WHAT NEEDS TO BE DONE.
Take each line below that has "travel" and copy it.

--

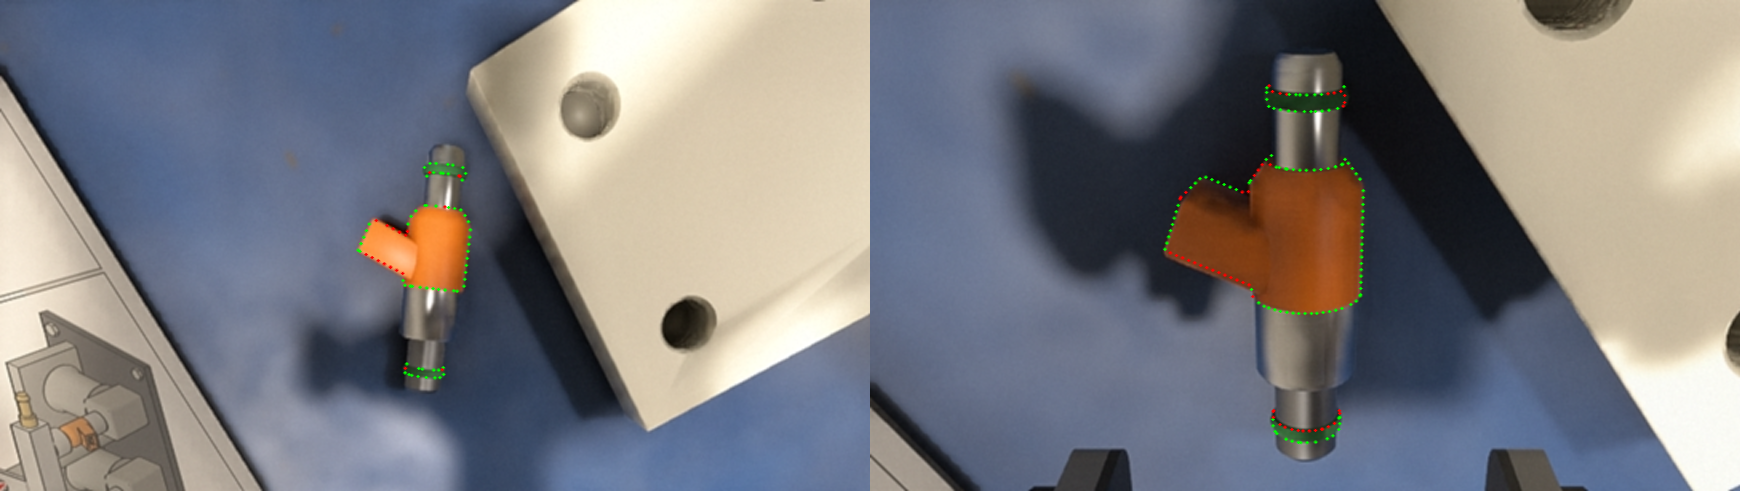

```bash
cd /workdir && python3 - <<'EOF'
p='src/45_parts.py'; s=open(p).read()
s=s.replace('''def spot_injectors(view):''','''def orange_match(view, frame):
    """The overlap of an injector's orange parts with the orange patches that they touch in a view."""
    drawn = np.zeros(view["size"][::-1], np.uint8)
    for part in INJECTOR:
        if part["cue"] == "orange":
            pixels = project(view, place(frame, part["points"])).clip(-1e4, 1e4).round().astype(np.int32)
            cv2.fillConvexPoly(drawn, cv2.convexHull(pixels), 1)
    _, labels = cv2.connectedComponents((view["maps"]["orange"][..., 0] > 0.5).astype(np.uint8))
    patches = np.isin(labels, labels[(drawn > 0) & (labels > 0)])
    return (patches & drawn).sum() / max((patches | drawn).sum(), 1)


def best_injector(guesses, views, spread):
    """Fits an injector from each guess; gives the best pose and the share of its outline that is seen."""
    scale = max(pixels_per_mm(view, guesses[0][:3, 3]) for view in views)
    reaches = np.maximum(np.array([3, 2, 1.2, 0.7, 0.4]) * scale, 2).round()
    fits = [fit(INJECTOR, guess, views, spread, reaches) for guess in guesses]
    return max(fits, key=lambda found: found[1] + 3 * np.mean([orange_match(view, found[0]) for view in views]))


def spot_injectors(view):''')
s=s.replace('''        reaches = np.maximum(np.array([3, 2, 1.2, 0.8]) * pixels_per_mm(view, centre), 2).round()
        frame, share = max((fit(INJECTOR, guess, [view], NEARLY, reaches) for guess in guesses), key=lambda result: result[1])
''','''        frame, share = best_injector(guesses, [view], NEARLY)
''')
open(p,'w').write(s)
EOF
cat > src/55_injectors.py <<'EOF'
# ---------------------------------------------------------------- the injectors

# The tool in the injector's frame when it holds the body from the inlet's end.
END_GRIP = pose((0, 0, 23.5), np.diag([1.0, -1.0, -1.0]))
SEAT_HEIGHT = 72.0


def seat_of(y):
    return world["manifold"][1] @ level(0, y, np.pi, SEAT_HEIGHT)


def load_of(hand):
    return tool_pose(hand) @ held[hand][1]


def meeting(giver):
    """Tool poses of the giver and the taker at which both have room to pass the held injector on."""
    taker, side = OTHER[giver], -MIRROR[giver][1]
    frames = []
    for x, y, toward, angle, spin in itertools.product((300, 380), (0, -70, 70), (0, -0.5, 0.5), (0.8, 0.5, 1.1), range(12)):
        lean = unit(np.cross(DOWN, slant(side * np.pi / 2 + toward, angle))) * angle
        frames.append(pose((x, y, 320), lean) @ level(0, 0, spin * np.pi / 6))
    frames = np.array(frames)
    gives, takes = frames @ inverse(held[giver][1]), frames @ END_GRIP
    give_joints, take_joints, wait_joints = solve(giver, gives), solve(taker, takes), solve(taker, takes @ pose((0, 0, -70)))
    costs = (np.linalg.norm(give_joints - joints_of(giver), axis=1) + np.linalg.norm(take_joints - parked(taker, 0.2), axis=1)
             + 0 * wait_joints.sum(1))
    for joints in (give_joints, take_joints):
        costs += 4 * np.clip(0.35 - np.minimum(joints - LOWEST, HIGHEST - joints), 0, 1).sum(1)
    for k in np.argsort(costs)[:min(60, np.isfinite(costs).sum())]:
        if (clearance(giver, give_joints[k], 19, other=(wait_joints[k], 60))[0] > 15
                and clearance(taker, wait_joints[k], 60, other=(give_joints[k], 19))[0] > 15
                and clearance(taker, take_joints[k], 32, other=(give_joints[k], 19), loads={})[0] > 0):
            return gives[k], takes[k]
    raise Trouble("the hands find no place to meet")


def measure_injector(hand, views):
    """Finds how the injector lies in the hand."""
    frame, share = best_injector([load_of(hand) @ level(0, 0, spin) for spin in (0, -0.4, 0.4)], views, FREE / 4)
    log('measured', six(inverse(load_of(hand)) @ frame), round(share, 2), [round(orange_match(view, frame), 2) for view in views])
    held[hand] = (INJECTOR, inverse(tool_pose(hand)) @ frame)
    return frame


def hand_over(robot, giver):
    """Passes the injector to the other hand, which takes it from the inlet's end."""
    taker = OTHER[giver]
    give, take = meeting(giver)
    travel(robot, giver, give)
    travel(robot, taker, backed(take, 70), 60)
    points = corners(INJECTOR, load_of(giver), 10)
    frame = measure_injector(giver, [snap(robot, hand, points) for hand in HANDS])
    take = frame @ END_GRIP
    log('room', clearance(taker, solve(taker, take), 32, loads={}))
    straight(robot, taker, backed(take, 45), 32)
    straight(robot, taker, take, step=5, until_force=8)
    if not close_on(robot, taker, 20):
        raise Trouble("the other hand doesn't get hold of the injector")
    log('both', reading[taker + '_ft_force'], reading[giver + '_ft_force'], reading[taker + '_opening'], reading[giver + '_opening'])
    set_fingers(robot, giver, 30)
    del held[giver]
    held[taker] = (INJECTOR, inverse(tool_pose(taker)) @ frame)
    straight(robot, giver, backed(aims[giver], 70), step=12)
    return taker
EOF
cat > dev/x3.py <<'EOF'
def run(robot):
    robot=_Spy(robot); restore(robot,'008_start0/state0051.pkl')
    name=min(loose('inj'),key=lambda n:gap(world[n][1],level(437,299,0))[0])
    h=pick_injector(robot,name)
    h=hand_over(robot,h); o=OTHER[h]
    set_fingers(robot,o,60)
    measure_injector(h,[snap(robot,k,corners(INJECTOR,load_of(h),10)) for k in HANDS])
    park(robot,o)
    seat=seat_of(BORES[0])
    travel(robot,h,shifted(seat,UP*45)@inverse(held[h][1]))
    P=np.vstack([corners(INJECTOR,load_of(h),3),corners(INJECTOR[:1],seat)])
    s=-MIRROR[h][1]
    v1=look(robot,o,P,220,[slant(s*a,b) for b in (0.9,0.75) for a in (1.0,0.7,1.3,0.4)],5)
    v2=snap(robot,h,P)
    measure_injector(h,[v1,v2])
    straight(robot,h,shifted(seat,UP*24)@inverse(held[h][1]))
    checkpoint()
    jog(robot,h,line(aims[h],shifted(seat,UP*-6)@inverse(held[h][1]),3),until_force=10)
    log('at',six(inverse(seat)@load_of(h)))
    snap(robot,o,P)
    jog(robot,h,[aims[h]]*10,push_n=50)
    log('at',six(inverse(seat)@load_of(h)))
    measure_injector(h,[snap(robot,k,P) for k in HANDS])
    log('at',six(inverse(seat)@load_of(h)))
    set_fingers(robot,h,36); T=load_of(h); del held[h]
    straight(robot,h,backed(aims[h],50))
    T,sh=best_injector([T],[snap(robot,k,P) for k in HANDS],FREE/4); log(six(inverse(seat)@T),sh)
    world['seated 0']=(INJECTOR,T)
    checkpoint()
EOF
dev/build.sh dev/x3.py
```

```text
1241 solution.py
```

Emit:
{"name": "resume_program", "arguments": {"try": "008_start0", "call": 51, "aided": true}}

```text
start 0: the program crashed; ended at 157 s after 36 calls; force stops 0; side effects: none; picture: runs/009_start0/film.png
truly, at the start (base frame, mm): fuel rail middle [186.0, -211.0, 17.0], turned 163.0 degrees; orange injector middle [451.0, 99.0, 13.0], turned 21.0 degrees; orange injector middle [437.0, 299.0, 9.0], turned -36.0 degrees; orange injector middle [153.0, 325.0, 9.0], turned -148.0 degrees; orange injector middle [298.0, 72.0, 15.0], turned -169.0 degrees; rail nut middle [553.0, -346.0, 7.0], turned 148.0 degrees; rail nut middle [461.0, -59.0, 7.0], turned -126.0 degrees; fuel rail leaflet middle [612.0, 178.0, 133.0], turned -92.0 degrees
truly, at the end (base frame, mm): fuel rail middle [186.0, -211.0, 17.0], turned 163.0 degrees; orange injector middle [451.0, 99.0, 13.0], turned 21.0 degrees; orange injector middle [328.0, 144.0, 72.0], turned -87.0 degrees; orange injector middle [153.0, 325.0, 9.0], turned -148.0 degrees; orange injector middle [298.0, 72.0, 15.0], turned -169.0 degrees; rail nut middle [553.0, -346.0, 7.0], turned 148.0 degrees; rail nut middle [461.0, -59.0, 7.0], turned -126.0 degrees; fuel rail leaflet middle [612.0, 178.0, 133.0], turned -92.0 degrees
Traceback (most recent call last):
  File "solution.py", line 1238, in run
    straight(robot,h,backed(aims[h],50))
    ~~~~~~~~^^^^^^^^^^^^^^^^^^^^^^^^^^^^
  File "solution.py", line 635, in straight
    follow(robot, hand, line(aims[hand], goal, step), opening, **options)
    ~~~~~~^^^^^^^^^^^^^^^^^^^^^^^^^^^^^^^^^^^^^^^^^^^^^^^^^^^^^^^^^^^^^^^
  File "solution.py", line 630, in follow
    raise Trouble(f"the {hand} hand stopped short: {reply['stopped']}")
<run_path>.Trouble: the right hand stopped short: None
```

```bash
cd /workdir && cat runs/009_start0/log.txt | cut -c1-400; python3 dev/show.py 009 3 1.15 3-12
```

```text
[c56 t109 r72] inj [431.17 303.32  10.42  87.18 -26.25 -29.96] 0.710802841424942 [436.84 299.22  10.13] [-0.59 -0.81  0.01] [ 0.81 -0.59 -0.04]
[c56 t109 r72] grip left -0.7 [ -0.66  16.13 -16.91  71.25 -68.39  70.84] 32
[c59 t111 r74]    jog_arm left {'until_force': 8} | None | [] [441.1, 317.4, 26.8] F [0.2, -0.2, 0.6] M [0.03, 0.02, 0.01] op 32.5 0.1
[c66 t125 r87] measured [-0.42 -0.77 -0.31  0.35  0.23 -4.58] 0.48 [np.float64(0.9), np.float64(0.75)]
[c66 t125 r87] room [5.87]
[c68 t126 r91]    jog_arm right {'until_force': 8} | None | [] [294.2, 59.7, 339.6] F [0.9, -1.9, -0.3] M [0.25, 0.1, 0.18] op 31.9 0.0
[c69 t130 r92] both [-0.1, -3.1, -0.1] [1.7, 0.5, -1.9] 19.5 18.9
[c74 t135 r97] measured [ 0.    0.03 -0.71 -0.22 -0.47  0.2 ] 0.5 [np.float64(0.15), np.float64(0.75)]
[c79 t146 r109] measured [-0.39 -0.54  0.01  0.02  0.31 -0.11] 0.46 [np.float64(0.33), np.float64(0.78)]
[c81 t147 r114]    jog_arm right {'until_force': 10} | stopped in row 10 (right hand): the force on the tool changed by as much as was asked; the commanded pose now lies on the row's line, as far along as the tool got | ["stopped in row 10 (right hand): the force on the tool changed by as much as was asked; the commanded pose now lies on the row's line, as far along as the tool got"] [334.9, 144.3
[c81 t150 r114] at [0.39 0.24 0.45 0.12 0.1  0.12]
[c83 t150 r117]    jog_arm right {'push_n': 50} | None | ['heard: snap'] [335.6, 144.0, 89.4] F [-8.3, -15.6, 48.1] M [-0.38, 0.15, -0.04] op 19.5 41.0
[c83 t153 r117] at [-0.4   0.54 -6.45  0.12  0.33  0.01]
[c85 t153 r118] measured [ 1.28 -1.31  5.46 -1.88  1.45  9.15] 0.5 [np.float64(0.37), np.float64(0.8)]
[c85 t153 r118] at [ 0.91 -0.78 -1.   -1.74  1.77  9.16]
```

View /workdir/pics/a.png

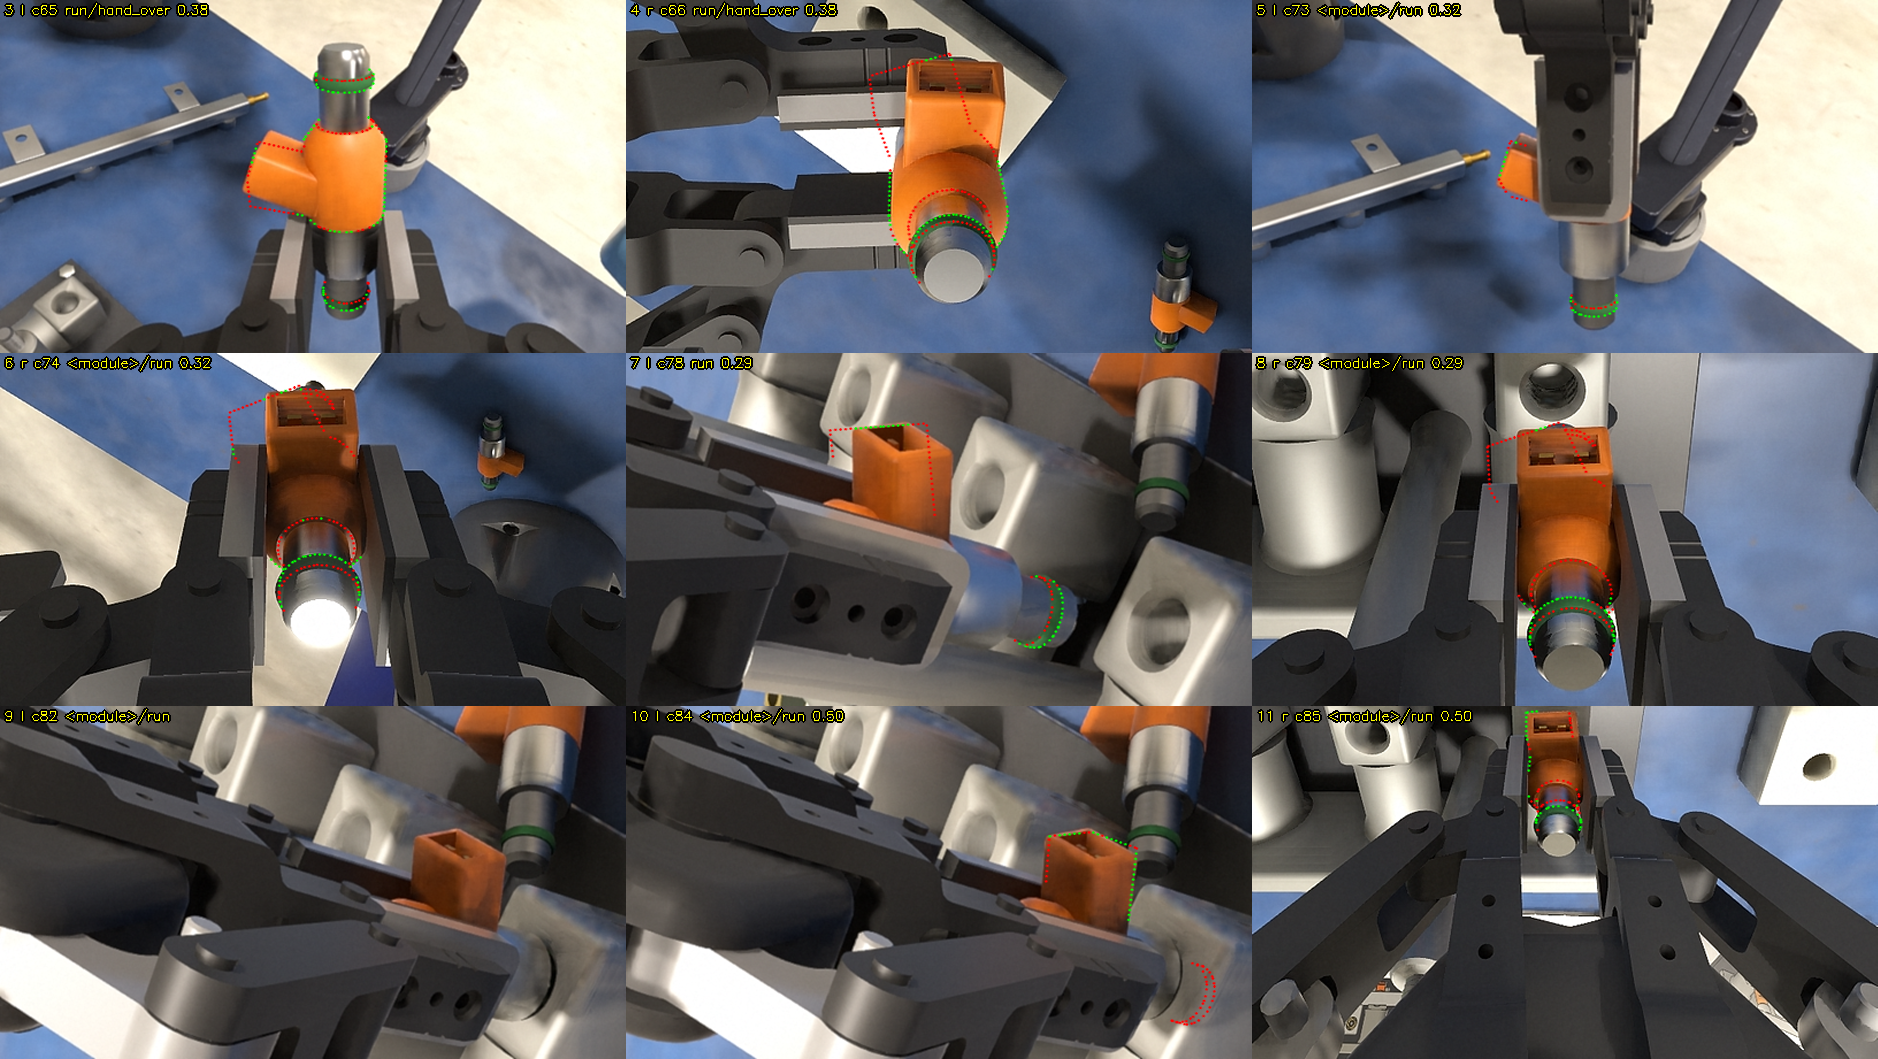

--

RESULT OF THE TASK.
    travel(robot, giver, give)
    travel(robot, taker, backed(take, 70), 60)
    travel(robot,h,shifted(seat,UP*45)@inverse(held[h][1]))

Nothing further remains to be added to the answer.